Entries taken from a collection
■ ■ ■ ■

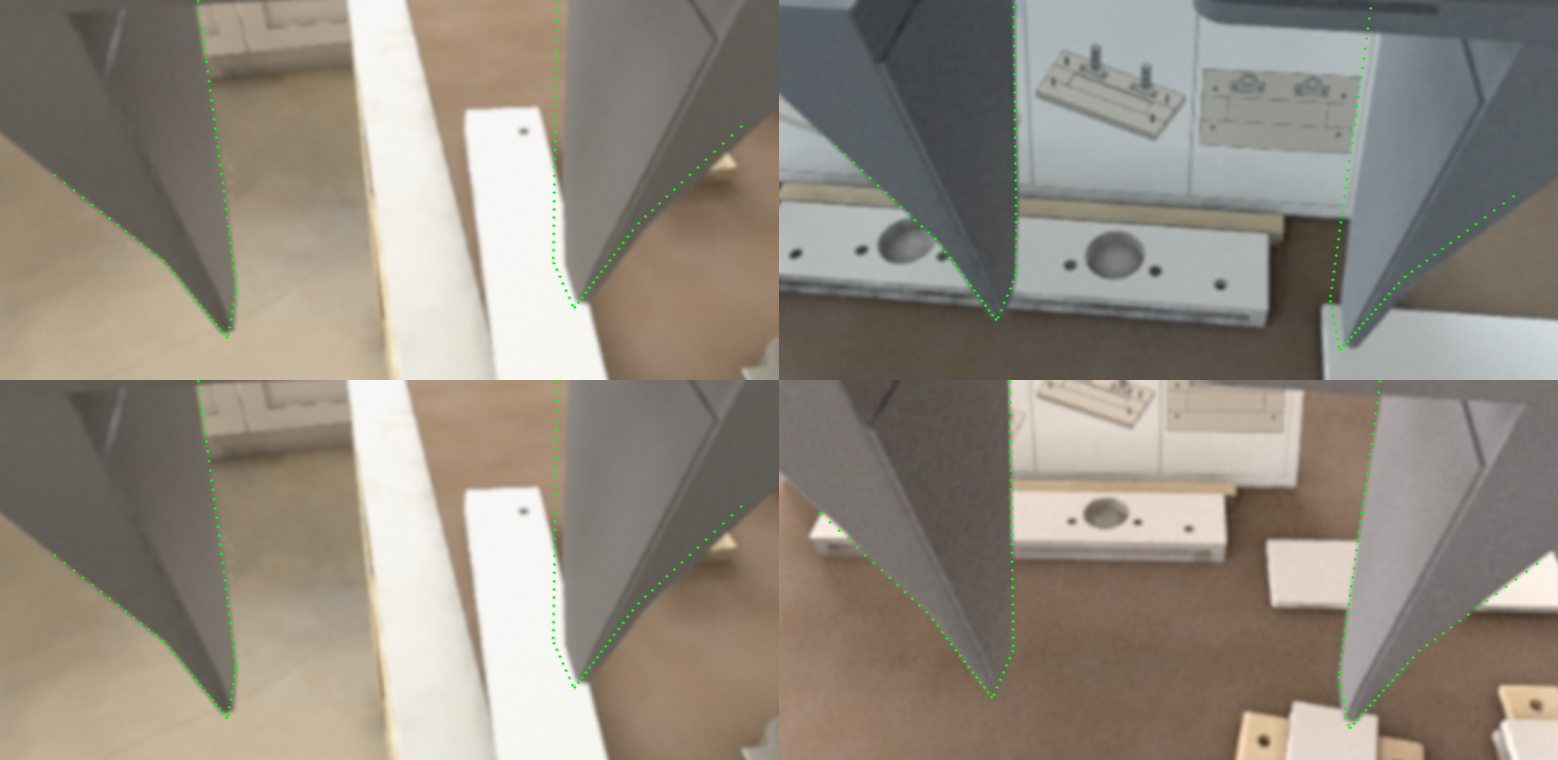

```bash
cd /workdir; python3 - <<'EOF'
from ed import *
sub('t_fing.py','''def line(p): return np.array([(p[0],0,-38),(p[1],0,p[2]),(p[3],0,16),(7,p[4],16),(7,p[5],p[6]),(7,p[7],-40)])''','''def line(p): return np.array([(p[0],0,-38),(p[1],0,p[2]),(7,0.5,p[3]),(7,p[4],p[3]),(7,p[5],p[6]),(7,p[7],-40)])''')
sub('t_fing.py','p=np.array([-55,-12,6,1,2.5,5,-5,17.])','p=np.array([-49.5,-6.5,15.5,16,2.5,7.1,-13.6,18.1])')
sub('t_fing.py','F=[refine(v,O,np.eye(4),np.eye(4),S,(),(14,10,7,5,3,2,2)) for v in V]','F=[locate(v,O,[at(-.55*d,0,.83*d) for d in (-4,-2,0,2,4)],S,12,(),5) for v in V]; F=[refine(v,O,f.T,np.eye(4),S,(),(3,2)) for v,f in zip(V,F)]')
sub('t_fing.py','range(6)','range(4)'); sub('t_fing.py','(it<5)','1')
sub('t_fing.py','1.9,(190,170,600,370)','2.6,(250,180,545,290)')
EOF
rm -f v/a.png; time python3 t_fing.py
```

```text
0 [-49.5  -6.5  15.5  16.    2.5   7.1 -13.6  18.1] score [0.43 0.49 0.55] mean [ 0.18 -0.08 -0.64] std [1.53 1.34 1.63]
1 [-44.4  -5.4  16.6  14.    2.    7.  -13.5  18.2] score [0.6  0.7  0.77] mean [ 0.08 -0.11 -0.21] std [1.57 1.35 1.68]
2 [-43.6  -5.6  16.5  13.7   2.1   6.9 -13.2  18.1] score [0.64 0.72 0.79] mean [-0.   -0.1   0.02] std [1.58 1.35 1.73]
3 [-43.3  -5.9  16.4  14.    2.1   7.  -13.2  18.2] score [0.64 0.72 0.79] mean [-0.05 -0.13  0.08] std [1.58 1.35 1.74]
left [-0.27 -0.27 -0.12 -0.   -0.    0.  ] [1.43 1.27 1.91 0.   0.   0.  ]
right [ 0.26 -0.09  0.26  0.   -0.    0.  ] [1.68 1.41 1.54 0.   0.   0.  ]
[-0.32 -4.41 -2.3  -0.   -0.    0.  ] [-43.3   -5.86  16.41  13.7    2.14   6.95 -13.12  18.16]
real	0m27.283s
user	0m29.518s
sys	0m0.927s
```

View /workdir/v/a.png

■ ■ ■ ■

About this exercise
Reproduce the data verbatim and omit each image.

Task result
```bash
cd /workdir; python3 - <<'EOF'
from ed import *
sub('t_fing.py','''def line(p): return np.array([(p[0],0,-38),(p[1],0,p[2]),(p[3],0,16),(7,p[4],16),(7,p[5],p[6]),(7,p[7],-40)])''','''def line(p): return np.array([(p[0],0,-38),(p[1],0,p[2]),(7,0.5,p[3]),(7,p[4],p[3]),(7,p[5],p[6]),(7,p[7],-40)])''')
sub('t_fing.py','p=np.array([-55,-12,6,1,2.5,5,-5,17.])','p=np.array([-49.5,-6.5,15.5,16,2.5,7.1,-13.6,18.1])')
sub('t_fing.py','F=[refine(v,O,np.eye(4),np.eye(4),S,(),(14,10,7,5,3,2,2)) for v in V]','F=[locate(v,O,[at(-.55*d,0,.83*d) for d in (-4,-2,0,2,4)],S,12,(),5) for v in V]; F=[refine(v,O,f.T,np.eye(4),S,(),(3,2)) for v,f in zip(V,F)]')
sub('t_fing.py','range(6)','range(4)'); sub('t_fing.py','(it<5)','1')
sub('t_fing.py','1.9,(190,170,600,370)','2.6,(250,180,545,290)')
EOF
rm -f v/a.png; time python3 t_fing.py
```

```text
0 [-49.5  -6.5  15.5  16.    2.5   7.1 -13.6  18.1] score [0.43 0.49 0.55] mean [ 0.18 -0.08 -0.64] std [1.53 1.34 1.63]
1 [-44.4  -5.4  16.6  14.    2.    7.  -13.5  18.2] score [0.6  0.7  0.77] mean [ 0.08 -0.11 -0.21] std [1.57 1.35 1.68]
2 [-43.6  -5.6  16.5  13.7   2.1   6.9 -13.2  18.1] score [0.64 0.72 0.79] mean [-0.   -0.1   0.02] std [1.58 1.35 1.73]
3 [-43.3  -5.9  16.4  14.    2.1   7.  -13.2  18.2] score [0.64 0.72 0.79] mean [-0.05 -0.13  0.08] std [1.58 1.35 1.74]
left [-0.27 -0.27 -0.12 -0.   -0.    0.  ] [1.43 1.27 1.91 0.   0.   0.  ]
right [ 0.26 -0.09  0.26  0.   -0.    0.  ] [1.68 1.41 1.54 0.   0.   0.  ]
[-0.32 -4.41 -2.3  -0.   -0.    0.  ] [-43.3   -5.86  16.41  13.7    2.14   6.95 -13.12  18.16]
real	0m27.283s
user	0m29.518s
sys	0m0.927s
```

View /workdir/v/a.png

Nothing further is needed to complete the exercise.